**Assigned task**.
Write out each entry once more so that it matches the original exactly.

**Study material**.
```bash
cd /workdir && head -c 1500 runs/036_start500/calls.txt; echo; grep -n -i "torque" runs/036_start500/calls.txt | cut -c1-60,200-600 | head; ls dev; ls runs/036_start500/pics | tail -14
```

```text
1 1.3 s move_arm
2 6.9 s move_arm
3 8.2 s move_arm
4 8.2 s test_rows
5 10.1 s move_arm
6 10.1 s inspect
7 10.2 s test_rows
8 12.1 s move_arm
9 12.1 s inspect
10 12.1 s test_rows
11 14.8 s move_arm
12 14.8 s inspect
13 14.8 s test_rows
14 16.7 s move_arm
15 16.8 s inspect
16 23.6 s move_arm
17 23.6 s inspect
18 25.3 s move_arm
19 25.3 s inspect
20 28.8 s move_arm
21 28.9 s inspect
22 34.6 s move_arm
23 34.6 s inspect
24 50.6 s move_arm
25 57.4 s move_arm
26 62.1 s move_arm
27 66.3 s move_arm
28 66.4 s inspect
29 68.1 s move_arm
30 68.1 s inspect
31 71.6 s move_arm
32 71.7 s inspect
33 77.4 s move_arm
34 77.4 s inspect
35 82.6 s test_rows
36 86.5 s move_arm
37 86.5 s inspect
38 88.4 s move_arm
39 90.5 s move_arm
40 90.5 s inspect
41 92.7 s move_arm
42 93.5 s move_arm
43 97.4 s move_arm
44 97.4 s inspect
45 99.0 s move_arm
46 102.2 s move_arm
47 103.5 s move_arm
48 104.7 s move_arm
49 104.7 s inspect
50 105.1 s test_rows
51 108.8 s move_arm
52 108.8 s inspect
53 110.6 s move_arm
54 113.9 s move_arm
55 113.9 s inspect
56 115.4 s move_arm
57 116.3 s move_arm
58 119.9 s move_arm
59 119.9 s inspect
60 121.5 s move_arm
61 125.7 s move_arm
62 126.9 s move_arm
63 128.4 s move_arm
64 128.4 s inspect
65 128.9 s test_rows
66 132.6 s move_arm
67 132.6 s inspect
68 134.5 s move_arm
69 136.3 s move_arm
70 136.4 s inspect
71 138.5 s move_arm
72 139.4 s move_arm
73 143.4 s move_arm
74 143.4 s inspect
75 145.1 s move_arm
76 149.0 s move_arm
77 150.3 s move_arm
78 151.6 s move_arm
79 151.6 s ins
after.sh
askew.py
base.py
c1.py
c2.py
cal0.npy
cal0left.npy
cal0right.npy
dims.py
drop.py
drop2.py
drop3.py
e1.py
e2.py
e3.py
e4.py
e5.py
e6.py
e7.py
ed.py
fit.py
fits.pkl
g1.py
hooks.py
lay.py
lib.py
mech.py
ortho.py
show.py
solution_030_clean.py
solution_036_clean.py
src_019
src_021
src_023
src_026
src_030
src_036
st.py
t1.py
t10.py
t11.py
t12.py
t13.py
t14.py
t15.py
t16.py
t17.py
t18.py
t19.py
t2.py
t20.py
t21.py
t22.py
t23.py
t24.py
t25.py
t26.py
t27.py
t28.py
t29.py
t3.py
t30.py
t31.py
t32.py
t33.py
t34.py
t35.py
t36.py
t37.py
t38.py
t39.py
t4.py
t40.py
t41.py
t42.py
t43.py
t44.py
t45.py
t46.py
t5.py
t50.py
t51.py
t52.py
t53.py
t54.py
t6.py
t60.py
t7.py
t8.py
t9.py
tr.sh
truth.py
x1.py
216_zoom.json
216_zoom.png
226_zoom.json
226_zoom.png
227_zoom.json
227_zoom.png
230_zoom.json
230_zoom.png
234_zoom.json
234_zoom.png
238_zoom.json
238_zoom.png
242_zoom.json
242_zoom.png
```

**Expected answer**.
```bash
cd /workdir && head -c 1500 runs/036_start500/calls.txt; echo; grep -n -i "torque" runs/036_start500/calls.txt | cut -c1-60,200-600 | head; ls dev; ls runs/036_start500/pics | tail -14
```

```text
1 1.3 s move_arm
2 6.9 s move_arm
3 8.2 s move_arm
4 8.2 s test_rows
5 10.1 s move_arm
6 10.1 s inspect
7 10.2 s test_rows
8 12.1 s move_arm
9 12.1 s inspect
10 12.1 s test_rows
11 14.8 s move_arm
12 14.8 s inspect
13 14.8 s test_rows
14 16.7 s move_arm
15 16.8 s inspect
16 23.6 s move_arm
17 23.6 s inspect
18 25.3 s move_arm
19 25.3 s inspect
20 28.8 s move_arm
21 28.9 s inspect
22 34.6 s move_arm
23 34.6 s inspect
24 50.6 s move_arm
25 57.4 s move_arm
26 62.1 s move_arm
27 66.3 s move_arm
28 66.4 s inspect
29 68.1 s move_arm
30 68.1 s inspect
31 71.6 s move_arm
32 71.7 s inspect
33 77.4 s move_arm
34 77.4 s inspect
35 82.6 s test_rows
36 86.5 s move_arm
37 86.5 s inspect
38 88.4 s move_arm
39 90.5 s move_arm
40 90.5 s inspect
41 92.7 s move_arm
42 93.5 s move_arm
43 97.4 s move_arm
44 97.4 s inspect
45 99.0 s move_arm
46 102.2 s move_arm
47 103.5 s move_arm
48 104.7 s move_arm
49 104.7 s inspect
50 105.1 s test_rows
51 108.8 s move_arm
52 108.8 s inspect
53 110.6 s move_arm
54 113.9 s move_arm
55 113.9 s inspect
56 115.4 s move_arm
57 116.3 s move_arm
58 119.9 s move_arm
59 119.9 s inspect
60 121.5 s move_arm
61 125.7 s move_arm
62 126.9 s move_arm
63 128.4 s move_arm
64 128.4 s inspect
65 128.9 s test_rows
66 132.6 s move_arm
67 132.6 s inspect
68 134.5 s move_arm
69 136.3 s move_arm
70 136.4 s inspect
71 138.5 s move_arm
72 139.4 s move_arm
73 143.4 s move_arm
74 143.4 s inspect
75 145.1 s move_arm
76 149.0 s move_arm
77 150.3 s move_arm
78 151.6 s move_arm
79 151.6 s ins
after.sh
askew.py
base.py
c1.py
c2.py
cal0.npy
cal0left.npy
cal0right.npy
dims.py
drop.py
drop2.py
drop3.py
e1.py
e2.py
e3.py
e4.py
e5.py
e6.py
e7.py
ed.py
fit.py
fits.pkl
g1.py
hooks.py
lay.py
lib.py
mech.py
ortho.py
show.py
solution_030_clean.py
solution_036_clean.py
src_019
src_021
src_023
src_026
src_030
src_036
st.py
t1.py
t10.py
t11.py
t12.py
t13.py
t14.py
t15.py
t16.py
t17.py
t18.py
t19.py
t2.py
t20.py
t21.py
t22.py
t23.py
t24.py
t25.py
t26.py
t27.py
t28.py
t29.py
t3.py
t30.py
t31.py
t32.py
t33.py
t34.py
t35.py
t36.py
t37.py
t38.py
t39.py
t4.py
t40.py
t41.py
t42.py
t43.py
t44.py
t45.py
t46.py
t5.py
t50.py
t51.py
t52.py
t53.py
t54.py
t6.py
t60.py
t7.py
t8.py
t9.py
tr.sh
truth.py
x1.py
216_zoom.json
216_zoom.png
226_zoom.json
226_zoom.png
227_zoom.json
227_zoom.png
230_zoom.json
230_zoom.png
234_zoom.json
234_zoom.png
238_zoom.json
238_zoom.png
242_zoom.json
242_zoom.png
```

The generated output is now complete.